There is little doubt, in any event, that the GSA Inspector General (IG) will review Sen. Schumer’s allegations. If they are not easily resolved, a broader IG investigation may follow or, potentially, a referral to the Department of Justice to pursue liability under the federal False Claims Act (FCA). The FCA imposes significant financial penalties for “knowingly present[ing], or caus[ing] to be presented, a false or fraudulent claim for payment or approval.”8 The FCA also prohibits contractors from making false statements “material to a false or fraudulent claim.”9 As many federal contractors know, the FCA is among the most potent weapons in the Government’s enforcement arsenal if it believes a contractor has in some way committed fraud in connection with a federal contract.
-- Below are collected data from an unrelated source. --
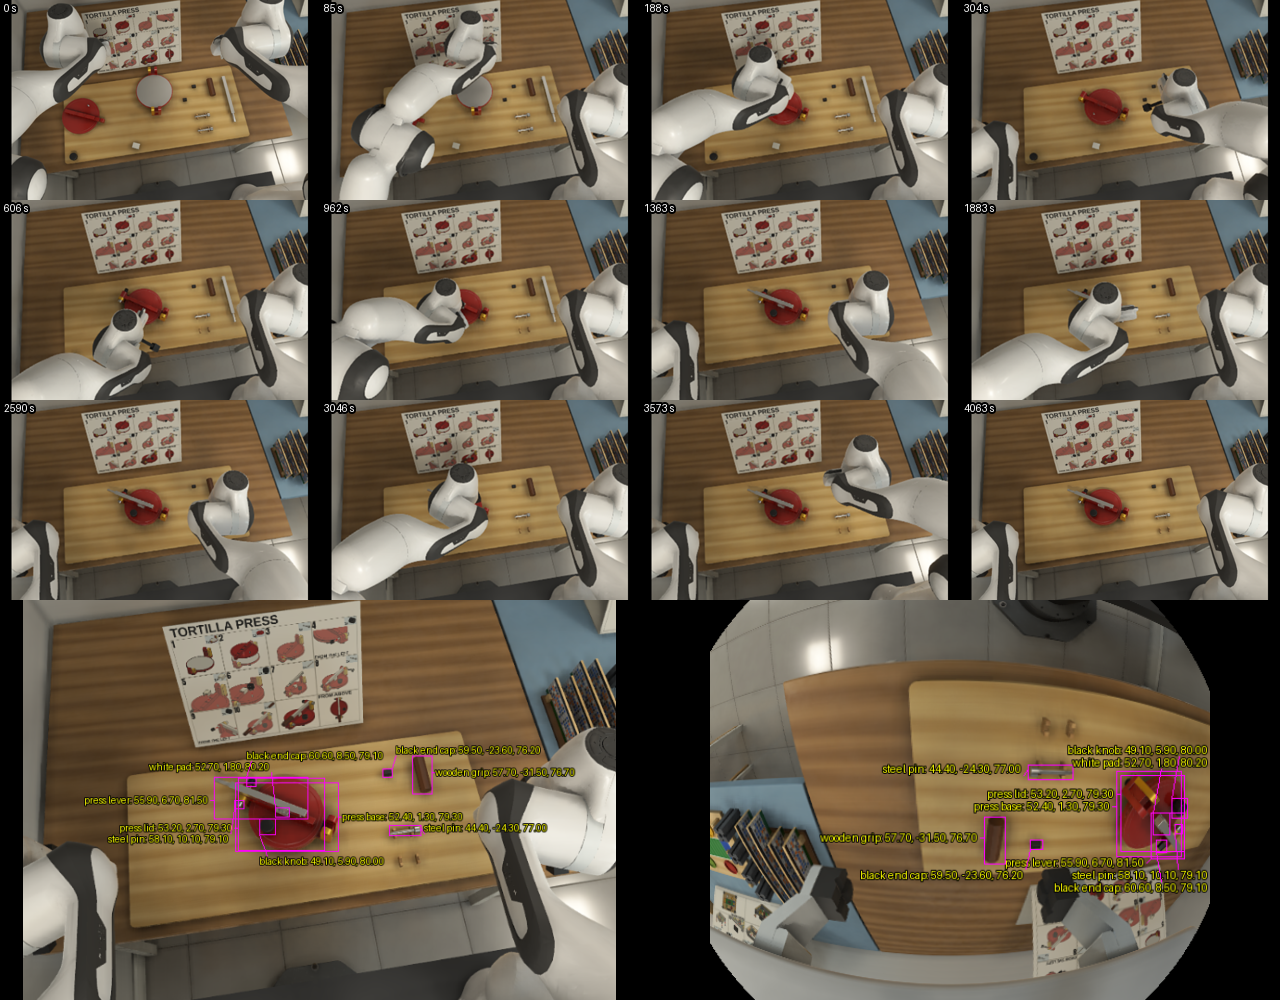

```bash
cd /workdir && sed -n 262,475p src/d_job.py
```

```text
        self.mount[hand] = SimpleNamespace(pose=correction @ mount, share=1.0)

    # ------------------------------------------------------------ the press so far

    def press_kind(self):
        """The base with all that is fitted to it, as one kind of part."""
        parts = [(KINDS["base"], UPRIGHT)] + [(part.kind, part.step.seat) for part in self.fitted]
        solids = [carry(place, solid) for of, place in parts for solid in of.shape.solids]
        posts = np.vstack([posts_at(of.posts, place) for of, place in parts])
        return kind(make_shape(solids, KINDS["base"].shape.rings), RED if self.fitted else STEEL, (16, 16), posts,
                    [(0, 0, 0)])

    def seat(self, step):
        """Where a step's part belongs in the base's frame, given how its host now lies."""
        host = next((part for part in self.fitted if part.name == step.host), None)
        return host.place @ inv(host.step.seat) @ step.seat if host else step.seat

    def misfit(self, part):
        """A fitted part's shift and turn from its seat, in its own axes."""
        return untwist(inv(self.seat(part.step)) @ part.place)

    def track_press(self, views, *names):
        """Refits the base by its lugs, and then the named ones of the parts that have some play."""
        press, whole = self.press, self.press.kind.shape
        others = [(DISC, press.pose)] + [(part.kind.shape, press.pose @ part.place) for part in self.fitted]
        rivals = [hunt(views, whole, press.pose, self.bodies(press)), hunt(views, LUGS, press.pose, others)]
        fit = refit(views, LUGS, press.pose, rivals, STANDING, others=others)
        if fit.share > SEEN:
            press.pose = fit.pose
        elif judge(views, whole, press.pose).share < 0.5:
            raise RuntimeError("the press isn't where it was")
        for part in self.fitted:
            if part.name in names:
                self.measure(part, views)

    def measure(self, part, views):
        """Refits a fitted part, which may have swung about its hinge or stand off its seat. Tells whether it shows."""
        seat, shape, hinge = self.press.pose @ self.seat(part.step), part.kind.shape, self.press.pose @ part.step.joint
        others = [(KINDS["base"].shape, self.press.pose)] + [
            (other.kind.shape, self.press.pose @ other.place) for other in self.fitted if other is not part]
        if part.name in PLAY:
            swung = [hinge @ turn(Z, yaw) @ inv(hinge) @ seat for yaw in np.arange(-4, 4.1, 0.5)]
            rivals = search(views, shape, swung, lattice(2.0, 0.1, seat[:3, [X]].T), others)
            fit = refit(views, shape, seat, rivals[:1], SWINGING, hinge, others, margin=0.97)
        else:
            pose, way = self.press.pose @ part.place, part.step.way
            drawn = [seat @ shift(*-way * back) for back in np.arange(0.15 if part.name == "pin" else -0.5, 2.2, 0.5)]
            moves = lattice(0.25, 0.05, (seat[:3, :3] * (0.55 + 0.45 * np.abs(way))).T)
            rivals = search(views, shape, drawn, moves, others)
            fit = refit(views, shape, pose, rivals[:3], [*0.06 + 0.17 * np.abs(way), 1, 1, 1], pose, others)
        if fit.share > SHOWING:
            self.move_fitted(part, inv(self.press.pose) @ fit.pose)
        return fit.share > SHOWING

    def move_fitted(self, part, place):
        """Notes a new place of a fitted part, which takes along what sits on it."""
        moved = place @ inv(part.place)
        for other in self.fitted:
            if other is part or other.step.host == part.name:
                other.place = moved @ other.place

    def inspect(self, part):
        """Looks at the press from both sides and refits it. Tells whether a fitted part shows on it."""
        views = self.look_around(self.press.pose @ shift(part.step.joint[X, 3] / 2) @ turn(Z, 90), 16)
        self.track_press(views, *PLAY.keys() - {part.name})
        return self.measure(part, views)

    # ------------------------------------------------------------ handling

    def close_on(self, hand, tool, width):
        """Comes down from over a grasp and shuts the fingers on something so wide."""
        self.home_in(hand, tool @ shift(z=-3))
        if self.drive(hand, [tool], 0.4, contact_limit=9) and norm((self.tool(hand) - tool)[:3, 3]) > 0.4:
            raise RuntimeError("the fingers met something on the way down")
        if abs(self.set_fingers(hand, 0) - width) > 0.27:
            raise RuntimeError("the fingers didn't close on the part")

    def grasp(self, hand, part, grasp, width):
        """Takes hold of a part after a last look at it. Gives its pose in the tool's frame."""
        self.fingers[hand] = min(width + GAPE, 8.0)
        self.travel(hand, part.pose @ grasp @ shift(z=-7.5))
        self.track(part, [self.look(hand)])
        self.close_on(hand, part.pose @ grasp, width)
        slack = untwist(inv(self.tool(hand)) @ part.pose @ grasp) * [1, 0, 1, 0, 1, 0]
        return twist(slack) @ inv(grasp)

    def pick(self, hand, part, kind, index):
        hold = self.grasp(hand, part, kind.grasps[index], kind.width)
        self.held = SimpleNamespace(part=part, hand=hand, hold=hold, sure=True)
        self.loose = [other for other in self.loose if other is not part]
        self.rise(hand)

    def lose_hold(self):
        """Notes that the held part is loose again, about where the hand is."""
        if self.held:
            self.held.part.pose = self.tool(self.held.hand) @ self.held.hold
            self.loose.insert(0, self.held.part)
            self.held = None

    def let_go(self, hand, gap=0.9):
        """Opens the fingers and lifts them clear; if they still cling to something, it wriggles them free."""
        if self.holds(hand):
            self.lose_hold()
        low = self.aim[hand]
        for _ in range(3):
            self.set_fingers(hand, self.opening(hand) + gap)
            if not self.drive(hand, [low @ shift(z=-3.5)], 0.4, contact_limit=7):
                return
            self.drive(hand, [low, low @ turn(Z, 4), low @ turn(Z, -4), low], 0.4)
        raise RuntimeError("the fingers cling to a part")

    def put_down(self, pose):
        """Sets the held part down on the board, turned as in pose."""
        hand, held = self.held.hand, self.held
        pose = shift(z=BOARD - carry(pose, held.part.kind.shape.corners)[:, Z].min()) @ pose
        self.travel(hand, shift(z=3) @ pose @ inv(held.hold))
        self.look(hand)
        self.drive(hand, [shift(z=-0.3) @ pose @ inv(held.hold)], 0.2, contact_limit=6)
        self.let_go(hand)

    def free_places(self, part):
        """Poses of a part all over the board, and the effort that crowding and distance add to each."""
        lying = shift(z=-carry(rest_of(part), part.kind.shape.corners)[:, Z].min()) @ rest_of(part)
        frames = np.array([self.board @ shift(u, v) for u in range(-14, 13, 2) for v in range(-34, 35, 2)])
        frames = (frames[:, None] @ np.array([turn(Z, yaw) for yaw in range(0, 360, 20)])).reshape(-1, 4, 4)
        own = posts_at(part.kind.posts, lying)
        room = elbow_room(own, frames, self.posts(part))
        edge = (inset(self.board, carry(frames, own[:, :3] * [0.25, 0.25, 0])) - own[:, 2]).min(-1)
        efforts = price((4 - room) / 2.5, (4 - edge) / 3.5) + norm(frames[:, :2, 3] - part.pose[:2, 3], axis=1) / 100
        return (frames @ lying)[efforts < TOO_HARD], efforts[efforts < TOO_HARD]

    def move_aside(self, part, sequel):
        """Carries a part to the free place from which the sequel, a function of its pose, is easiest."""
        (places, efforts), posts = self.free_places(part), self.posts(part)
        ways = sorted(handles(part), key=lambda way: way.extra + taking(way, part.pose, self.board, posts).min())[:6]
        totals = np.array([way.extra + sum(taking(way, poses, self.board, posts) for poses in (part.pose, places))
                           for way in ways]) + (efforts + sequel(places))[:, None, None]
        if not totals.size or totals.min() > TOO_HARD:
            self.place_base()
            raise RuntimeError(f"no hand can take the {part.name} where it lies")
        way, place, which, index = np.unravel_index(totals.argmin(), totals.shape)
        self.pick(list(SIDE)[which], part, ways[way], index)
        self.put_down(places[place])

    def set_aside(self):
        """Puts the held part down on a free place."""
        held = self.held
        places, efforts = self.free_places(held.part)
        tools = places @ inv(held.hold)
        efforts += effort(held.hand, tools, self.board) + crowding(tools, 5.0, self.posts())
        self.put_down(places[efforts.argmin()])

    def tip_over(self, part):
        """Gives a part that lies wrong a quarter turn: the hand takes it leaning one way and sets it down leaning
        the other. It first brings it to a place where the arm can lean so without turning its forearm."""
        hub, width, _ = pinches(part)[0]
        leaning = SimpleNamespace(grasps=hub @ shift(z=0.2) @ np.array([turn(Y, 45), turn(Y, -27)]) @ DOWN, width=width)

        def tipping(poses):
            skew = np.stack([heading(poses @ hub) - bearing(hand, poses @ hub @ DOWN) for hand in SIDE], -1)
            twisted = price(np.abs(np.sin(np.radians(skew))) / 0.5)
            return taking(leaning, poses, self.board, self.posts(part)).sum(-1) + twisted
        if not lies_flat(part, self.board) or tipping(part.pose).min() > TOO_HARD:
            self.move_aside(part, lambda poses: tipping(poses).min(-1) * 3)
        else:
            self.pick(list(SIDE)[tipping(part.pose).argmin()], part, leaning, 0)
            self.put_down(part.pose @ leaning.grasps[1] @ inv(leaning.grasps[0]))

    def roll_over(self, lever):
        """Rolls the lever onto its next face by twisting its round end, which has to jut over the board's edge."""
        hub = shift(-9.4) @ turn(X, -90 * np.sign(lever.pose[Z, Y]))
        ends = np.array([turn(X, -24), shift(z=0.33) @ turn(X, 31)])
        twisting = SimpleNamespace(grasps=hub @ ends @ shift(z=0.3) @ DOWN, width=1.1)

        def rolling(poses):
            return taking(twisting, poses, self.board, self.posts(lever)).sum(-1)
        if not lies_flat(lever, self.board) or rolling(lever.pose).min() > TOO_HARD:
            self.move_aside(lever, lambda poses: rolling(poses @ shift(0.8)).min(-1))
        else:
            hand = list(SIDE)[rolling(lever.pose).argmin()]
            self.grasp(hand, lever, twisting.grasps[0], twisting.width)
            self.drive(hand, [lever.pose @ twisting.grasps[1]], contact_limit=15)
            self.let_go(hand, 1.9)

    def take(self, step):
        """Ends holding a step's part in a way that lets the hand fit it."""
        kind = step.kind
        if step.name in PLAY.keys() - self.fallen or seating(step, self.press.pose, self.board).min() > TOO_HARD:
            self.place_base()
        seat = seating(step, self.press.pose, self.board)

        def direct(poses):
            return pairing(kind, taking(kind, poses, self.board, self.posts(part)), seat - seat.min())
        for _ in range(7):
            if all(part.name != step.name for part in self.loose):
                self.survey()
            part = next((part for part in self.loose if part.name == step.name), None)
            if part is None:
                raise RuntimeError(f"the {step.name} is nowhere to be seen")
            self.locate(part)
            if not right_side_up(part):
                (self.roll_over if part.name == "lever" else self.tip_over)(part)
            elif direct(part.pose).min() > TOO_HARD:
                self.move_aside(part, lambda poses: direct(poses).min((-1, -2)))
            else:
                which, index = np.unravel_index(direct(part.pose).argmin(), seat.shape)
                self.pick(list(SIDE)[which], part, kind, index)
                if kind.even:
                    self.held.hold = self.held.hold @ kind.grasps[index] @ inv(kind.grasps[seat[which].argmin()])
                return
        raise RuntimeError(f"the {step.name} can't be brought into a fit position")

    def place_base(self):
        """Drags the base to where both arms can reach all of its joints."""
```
The Government has pursued many FCA cases against contractors for alleged violations of the BAA and the TAA and has “recouped” hundreds of millions of dollars from such contractors, mostly by way of settlement.

Here, the Government ultimately could pursue FCA cases against contractors it believes intentionally mislabeled their products. In addition, Federal Supply Schedule contracts, such as those posted to GSA Advantage! typically require contractors to certify as to their TAA compliance by representing that “each end product ... is a U.S.-made [or designated country] product.” If, for example, the Government believed that any of the contractors listing their products as “Made in America” failed to comply with this certification, the Government might pursue FCA liability on the theory of “false certification.”

This will be an interesting story for contractors to follow in the months ahead as GSA reviews the allegations in Sen. Schumer’s letter. All contractors advertising products listed on their GSA schedule contracts as “Made in America” may wish to consider their own proactive internal review, perhaps with the assistance of outside counsel. GSA has pursued numerous past FCA claims against contractors alleged to have violated TAA requirements relating to the origin of products sold under GSA schedules.